Open-source trading application developed and maintained by the Purdue Algorithmic Trading Club

These directions are tested to work on Ubuntu 16.04 and some other Debian based distros, as well as possibly the Windows Linux subsystem (See end of the installation instructions for special information about Linux Subsystem). The directions use apt, though if you prefer apt-get then nothing is lost. Users on Windows are encouraged to use the Linux subsystem. For Mac users, substitute brew commands for any package installation.

Installation

Installer (EXPERIMENTAL)

We have been working on an installer that should currently function for Debian based Linux systems. Keep in mind that this installer has only been tested on a Linux Mint 18.3 system, and may not work on other systems.
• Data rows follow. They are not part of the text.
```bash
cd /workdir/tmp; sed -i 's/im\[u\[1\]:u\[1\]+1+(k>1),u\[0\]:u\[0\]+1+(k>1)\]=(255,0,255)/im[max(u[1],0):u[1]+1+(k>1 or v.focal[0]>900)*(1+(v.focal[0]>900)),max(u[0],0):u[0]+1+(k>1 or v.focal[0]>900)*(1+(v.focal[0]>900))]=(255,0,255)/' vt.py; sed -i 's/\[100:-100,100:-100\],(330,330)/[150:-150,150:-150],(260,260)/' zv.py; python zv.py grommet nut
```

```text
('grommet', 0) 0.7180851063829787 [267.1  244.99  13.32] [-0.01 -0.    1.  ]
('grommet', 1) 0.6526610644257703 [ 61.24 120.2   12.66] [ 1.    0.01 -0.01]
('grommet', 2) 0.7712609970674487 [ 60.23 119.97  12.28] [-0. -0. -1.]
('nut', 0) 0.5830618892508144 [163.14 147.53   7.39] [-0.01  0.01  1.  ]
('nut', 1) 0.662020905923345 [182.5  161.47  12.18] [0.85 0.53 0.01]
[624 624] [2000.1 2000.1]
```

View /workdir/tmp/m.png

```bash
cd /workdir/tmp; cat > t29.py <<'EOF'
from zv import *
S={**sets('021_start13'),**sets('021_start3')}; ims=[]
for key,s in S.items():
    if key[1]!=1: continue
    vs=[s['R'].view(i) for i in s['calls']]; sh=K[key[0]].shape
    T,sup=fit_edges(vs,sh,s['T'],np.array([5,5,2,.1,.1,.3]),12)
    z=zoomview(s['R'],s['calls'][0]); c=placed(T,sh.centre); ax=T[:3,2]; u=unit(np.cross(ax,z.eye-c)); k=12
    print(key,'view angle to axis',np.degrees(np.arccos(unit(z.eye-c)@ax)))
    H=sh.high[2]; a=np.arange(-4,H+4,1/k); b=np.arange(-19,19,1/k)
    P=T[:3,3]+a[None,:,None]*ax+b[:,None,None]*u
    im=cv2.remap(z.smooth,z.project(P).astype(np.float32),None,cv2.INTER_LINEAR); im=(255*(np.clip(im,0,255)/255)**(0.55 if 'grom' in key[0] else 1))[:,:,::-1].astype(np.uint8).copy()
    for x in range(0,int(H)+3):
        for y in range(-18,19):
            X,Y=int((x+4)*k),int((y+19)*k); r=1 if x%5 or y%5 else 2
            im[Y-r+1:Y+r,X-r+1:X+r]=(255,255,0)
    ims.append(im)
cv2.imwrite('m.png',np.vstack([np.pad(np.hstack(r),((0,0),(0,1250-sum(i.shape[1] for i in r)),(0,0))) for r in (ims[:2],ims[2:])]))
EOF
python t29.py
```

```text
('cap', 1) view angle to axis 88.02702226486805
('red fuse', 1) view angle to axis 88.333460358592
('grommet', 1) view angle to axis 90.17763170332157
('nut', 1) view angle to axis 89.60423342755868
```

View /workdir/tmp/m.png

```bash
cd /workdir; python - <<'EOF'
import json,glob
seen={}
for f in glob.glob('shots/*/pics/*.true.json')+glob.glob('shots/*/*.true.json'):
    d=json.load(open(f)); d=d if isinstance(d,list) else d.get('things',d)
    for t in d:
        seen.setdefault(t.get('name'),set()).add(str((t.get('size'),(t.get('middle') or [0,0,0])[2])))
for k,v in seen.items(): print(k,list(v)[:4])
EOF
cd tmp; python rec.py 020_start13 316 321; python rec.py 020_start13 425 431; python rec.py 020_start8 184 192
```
If you would like to try the installer instead of the manual install process, do the following:

  1. Create a folder for you to store your PAT files, somewhere you can find it and with a descriptive name.
  2. Open a terminal window in the folder you created.
  3. Run curl "https://raw.githubusercontent.com/harrinp/PAT/master/installer.sh" > installer.sh && chmod +x ./installer.sh && ./installer.sh && rm installer.sh. This will download the installer and immediately run it with the appropriate shell, removing it when it is finished.
  4. Keep in mind that the installer will ask for your password, as it needs to install packages on your system. The password prompts come entirely from package management tools like apt-get.
  5. Check the steps below for MySQL, setting up the config file, and compiling PAT, as well as any troubleshooting steps you may need to do for your system.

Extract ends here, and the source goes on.